The n-alkanes distribution (C17 to C23) (Fig. 5) reflected the change in OM source from mixed resources^18,58,59. Based on these evidences and analyses, a pattern diagram of the LAE-recovery stage (Fig. 10 LAE recovery) was established.

Conclusions

We report a new lacustrine anoxic event (LAE) under the influence of the global OAE1a event. The carbon isotope stratigraphic comparison and chronological data show that the Xiahuapidianzi Formation in the Hongmiaozi Basin is a valuable terrestrial research region for studying extreme climate changes (e.g., greenhouse and anoxic) in the Cretaceous.
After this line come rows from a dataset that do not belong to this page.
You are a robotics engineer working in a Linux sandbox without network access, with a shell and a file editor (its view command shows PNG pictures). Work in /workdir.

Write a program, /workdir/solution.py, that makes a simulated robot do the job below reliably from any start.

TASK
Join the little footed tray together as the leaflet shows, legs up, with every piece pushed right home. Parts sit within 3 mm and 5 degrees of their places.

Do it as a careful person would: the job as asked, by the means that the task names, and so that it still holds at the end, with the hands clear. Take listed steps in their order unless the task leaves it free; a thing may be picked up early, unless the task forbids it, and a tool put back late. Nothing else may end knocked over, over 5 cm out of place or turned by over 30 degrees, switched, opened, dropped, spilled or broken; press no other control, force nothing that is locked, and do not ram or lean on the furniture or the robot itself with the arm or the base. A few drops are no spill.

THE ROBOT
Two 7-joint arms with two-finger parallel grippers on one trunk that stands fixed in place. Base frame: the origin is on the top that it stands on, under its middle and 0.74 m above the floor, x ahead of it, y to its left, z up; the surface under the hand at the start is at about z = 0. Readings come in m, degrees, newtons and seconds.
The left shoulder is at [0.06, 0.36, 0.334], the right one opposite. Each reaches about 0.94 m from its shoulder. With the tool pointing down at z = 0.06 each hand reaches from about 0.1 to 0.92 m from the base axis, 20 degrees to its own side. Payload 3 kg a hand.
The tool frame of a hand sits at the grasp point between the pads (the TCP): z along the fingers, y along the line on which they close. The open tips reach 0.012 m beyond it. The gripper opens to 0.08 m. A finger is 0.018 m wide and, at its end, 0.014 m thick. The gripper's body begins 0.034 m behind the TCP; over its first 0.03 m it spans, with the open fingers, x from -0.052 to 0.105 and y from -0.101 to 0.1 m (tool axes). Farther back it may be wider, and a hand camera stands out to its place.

The comprehensive analysis (e.g., stable carbon sulfur isotope, GC–MS and rare element analyses) of the Xiahuapidianzi Formation indicated that during the deposition period, volcanic activity led to the input of a large amount of greenhouse gases (CO₂), sulfate, nutrients, etc., which resulted in a significant decrease of carbon and sulfur isotopes. Due to the large amount of greenhouse gases (high pCO₂), the climate was significantly warm, even dry and hot climate conditions. Under these conditions, the surface runoff decreased, the lake evaporation and salinity increased, calcareous mudstone was deposited. Moreover, the dry and hot climate and high salinity may lead to organisms to die and quickly accumulate to form an anoxic to euxinic environment, which are beneficial to the preservation of OM (2.0% TOC). In the LAE-recovery stage, lake expansion, high productivity and rapid OM accumulation led to the favorable suboxic-anoxic environment for thick black mudstone storage.